Due leggi regionali per anziani e caregiver. Passarelli: “Così rispondiamo ai bisogni degli invisibili”
Approvate in Consiglio regionale due norme volute dalla consigliera delegata alle Politiche sociali Stefania Passarelli: promuovono l’invecchiamento attivo e il sostegno ai familiari che si prendono cura dei propri cari. Investimenti, rete territoriale e fondi europei per non restare sulla carta.
Due leggi approvate nello stesso giorno, con un filo rosso che le unisce: dare voce e dignità a chi troppo spesso resta ai margini delle politiche pubbliche. Il Consiglio regionale del Molise ha votato oggi due importanti provvedimenti proposti dalla consigliera Stefania Passarelli, delegata alle Politiche Sociali: la legge sull’invecchiamento attivo e quella sul riconoscimento del caregiver familiare.
“Si tratta di risposte concrete ai bisogni di due categorie spesso invisibili: i nostri anziani e i caregiver, veri angeli dell’accudimento”, scrive Passarelli in una nota, rivendicando il percorso politico intrapreso con il sostegno del presidente Francesco Roberti. Entrambe le leggi nascono dall’ascolto delle necessità emerse nel primo anno di mandato, e sono pensate per non restare solo sulla carta.
La prima legge, dedicata alla promozione dell’invecchiamento attivo e della buona salute, colma un vuoto normativo di lungo corso. “Tante promesse della politica sono rimaste inascoltate.
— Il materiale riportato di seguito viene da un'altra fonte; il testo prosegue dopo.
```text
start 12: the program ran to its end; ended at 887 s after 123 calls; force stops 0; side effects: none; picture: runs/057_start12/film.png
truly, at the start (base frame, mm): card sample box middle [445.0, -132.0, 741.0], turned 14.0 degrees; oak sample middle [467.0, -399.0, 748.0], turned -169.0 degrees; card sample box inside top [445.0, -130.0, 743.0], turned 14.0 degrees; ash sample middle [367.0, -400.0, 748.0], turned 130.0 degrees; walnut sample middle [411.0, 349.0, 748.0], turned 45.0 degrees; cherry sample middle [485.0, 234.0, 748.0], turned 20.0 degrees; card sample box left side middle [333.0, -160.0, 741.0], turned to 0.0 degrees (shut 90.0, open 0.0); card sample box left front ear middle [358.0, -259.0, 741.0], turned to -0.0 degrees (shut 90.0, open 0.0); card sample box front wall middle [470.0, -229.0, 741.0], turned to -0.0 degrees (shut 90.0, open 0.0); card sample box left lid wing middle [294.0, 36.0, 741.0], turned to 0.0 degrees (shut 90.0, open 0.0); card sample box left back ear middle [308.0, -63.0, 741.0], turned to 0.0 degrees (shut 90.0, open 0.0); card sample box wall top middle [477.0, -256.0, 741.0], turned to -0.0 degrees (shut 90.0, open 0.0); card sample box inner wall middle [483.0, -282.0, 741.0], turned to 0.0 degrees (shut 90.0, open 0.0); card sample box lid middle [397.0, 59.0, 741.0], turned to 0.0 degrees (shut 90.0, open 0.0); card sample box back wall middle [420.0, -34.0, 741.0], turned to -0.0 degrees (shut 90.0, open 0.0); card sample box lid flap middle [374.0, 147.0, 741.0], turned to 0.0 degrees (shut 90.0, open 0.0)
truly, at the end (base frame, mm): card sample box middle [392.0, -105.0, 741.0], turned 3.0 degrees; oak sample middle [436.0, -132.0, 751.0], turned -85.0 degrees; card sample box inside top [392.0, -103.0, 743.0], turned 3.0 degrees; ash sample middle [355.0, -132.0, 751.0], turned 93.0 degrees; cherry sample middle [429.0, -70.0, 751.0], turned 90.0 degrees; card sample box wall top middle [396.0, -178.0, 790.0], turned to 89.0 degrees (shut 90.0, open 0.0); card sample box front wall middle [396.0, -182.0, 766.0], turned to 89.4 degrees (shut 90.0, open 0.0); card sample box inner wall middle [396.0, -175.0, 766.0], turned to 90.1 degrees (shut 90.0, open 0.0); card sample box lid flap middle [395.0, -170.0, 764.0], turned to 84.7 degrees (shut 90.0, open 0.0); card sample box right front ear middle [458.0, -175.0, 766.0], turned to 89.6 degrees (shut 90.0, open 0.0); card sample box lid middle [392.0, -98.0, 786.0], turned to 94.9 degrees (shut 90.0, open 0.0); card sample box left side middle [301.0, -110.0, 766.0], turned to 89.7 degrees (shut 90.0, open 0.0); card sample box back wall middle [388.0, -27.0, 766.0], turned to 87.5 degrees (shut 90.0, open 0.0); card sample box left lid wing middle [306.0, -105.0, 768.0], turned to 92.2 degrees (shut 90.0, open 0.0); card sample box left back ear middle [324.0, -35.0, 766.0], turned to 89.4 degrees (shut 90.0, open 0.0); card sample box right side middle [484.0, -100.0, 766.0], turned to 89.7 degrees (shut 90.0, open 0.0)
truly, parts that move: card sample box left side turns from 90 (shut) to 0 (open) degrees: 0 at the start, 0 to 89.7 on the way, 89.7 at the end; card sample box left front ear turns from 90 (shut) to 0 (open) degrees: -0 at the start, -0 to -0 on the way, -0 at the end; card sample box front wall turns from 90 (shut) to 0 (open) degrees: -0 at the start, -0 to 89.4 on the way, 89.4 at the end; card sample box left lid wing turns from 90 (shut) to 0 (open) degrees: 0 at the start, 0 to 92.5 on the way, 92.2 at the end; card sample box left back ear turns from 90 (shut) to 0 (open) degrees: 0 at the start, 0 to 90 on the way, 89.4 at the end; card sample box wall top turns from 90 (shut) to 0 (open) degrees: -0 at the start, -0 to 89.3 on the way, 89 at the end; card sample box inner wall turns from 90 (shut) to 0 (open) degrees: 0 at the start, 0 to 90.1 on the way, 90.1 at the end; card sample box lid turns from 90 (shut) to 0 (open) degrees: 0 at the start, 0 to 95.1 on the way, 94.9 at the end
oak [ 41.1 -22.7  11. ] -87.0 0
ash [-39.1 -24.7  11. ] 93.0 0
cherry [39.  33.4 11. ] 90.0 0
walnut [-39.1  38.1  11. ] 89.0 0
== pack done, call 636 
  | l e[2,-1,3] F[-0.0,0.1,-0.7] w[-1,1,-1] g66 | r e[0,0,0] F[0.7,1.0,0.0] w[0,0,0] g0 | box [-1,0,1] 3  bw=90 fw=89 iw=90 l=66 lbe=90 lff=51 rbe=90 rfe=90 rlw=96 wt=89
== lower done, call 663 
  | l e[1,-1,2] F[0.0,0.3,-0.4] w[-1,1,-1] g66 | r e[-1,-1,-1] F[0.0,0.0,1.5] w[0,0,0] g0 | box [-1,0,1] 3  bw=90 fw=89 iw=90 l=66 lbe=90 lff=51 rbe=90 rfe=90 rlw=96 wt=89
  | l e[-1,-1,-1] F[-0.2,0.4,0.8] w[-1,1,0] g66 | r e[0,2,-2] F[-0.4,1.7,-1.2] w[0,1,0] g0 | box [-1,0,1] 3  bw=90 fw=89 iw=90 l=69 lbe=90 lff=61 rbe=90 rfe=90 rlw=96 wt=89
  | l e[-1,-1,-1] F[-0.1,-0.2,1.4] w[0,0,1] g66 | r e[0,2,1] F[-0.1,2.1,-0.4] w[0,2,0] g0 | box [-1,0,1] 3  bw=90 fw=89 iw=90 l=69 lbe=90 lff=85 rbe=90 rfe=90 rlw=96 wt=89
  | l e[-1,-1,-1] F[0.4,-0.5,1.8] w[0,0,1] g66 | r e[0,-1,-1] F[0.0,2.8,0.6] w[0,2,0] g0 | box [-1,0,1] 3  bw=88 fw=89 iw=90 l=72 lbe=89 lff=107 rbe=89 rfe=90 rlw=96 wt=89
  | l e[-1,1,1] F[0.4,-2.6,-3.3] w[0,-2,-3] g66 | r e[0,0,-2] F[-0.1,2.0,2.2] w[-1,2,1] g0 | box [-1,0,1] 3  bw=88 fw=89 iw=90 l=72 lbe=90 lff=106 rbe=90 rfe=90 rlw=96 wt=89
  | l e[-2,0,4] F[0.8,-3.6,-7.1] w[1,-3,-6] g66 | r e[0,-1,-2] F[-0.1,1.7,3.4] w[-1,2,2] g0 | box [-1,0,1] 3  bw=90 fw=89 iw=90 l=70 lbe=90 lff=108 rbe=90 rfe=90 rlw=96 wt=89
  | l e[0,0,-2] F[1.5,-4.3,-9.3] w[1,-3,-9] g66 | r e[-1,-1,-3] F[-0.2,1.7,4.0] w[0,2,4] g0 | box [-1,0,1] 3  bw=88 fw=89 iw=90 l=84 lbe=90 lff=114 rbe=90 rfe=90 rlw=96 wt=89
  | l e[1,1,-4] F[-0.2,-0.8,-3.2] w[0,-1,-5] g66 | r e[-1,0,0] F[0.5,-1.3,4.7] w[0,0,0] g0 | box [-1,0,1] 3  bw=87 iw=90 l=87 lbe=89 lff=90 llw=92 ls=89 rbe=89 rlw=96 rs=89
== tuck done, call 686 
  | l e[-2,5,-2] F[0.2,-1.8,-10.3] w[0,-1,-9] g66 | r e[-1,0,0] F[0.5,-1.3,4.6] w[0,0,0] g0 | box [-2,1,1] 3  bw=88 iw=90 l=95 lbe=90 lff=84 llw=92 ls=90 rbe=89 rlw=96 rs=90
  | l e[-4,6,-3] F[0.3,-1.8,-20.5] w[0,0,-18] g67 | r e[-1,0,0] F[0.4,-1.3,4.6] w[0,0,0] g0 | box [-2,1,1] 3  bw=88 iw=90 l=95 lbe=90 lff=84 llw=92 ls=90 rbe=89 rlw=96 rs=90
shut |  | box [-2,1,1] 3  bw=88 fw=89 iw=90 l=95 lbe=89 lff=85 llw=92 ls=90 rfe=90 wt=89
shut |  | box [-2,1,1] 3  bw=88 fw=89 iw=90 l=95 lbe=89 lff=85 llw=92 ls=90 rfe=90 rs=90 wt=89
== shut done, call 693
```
Oggi abbiamo una legge organica, fondata su dati oggettivi: la crescita della popolazione anziana, l’assenza di un impianto normativo specifico, i numeri che raccontano la realtà del nostro territorio”, afferma la consigliera. Il Molise è tra le regioni più anziane d’Italia, con un indice di vecchiaia tra i più alti, ma finora mancava una strategia organica.
La norma riconosce il valore delle persone anziane come risorsa per la comunità: esperienza, relazioni, conoscenze che devono essere valorizzate. “Invecchiare non significa isolamento o perdita di dignità”, sottolinea Passarelli. Il provvedimento prevede la creazione di un Piano triennale integrato, che coinvolge Comuni, Asrem, Ats, sindacati, Terzo Settore, scuole e università. I settori interessati spaziano dalla prevenzione delle fragilità all’educazione digitale, dalla formazione permanente al turismo, cultura, sport e volontariato. Sarà istituita anche una Consulta regionale per l’invecchiamento attivo, con il coinvolgimento diretto delle persone anziane nei processi decisionali.
Non mancano le risorse: la legge parte con una dotazione finanziaria iniziale già stanziata e prevede un impegno economico di oltre 600mila euro da entrate certe, a riprova della volontà di attuarla pienamente. L’obiettivo, ribadisce Passarelli, è duplice: migliorare la qualità della vita degli anziani e alleggerire la pressione sul sistema socio-sanitario.
Intimamente connessa a questa legge è la seconda norma, dedicata al riconoscimento del caregiver familiare. Anche questa approvata oggi, mira a restituire dignità a donne e uomini che ogni giorno si prendono cura dei propri cari non autosufficienti, spesso in silenzio e senza tutele.
“Un traguardo importante, riconosciuto anche da parte della minoranza consiliare”, afferma la delegata al Welfare. La legge definisce il caregiver come risorsa sociale fondamentale, prevedendo il suo riconoscimento, il sostegno economico e l’inserimento in una rete territoriale di supporto. Sono già disponibili i fondi per l’immediata attuazione, grazie a una dotazione di 800mila euro per il biennio 2026-2027, stanziati attraverso il Programma regionale cofinanziato dal Fondo Sociale Europeo 2021-2027. Risorse europee e statali già allocate nel bilancio regionale.
“È un provvedimento storico – aggiunge Passarelli – perché restituisce, almeno in parte, l’attenzione che i caregiver meritano, e dimostra che la politica può essere vicina alle preoccupazioni di centinaia di famiglie”. Dopo la legge sull’agricoltura sociale e la riforma del Piano sociale regionale 2025-2027, queste due leggi rappresentano – conclude la consigliera – “un altro passo concreto nella costruzione di un welfare moderno, vicino, umano”.